Les Inrockuptibles, 14 décembre 2011, par Emily Barnett

Folle enfant

Dans la banlieue lyonnaise, une petite fille voit arriver la fin du monde. Entre sci-fi et chant poétique sublime, François Dominique signe un récit fascinant de singularité.

Il dit avoir longtemps été importuné par cette voix d’enfant. François Dominique est l’un de ces auteurs qui gagnerait, comme on dit, à être connu.
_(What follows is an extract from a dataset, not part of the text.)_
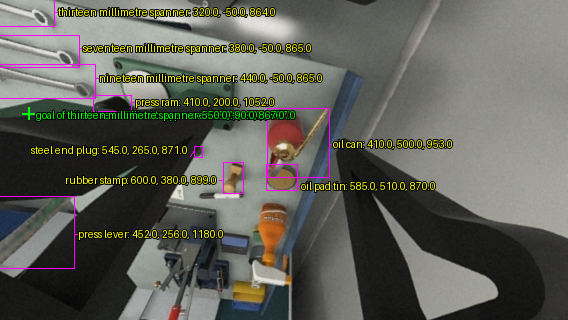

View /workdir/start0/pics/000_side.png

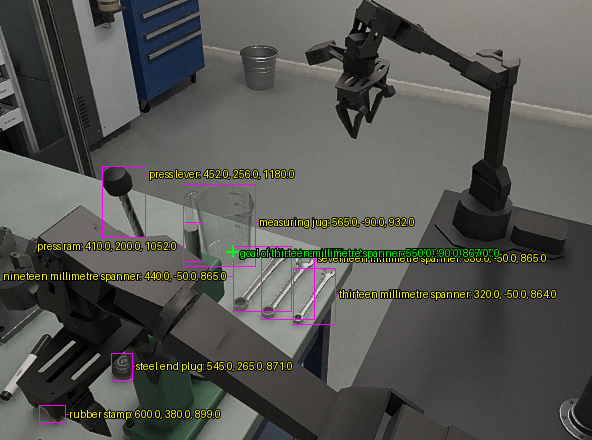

Pour son goût de l’économie, la recherche de la note juste : Solène fut d’abord un texte au long cours, réajusté en un roman d’une centaine de pages d’une densité poétique à faire pâlir le réel, trembler les paysages.

Que cette évidence naisse d’un monde en ruine ajoute au beau. Le livre commence, et nous voilà plongés dans une planète en cours de liquidation soumise aux caprices d’un fléau. Lequel ? Seules d’étranges formules surnagent, extensions abstraites du désastre : des « ombres létales » et des « mots crevores », un ciel trop rouge, des urnes à perte de vue, des orties partout. Ce sont les visions d’une gamine, la Solène du titre, réfugiée dans une villa décrépie de la banlieue lyonnaise avec ses frères et ses parents.

Le décor prend vie dans ce babillage étrange, qui lui donne son relief saccagé, ses invités indésirables – des zombies entre lesquels il est recommandé de slalomer à l’heure du ravitaillement. À mesure que les êtres et les choses se disloquent dans un « effritement généralisé », c’est à l’œil de l’héroïne de reconstituer le monde, à sa façon. En lisant dans la pensée des gens, trop facile ; par un « journal de pensées volantes » et sa bataille amoureuse livrée aux mots : « Je voudrais tellement les ramasser, en faire quelques bouquets avant que le silence n’avale tout et ne s’avale lui-même. »

En jouant sur cette ambiguïté des mots et du mensonge, l’auteur raccroche admirablement son apocalypse à l’hypothèse d’un délire enfantin. Anti-Alice au pays des merveilles, Solène dépeint un cauchemar collectif qui n’est peut-être que le sien. Le lecteur est ainsi prié de gober pas mal d’aberrations sublimes, parmi lesquelles des hordes de libellules fluo, des galets de cristal, des abeilles transparentes. L’un des fils à tirer de ce texte serait donc celui de l’enfance hybridée au fantastique, formule magique de la littérature qui dore ici la phrase comme un métal précieux.

Mais dans ses multiples reflets, ses rayons évocateurs, Solène abrite encore d’autres sens, ces métaphores qu’on sent habilement politiques. Divisé entre zones infestées et « bulles de protection », le territoire que François Dominique a voulu identifiable voit remonter d’autres hécatombes à sa surface, d’autres enfers et saisons mortes. Le roman réanime un passé autant qu’il formule un futur, s’anime d’un danger supplémentaire mais enchanté, susurré par une petite fille trop folle.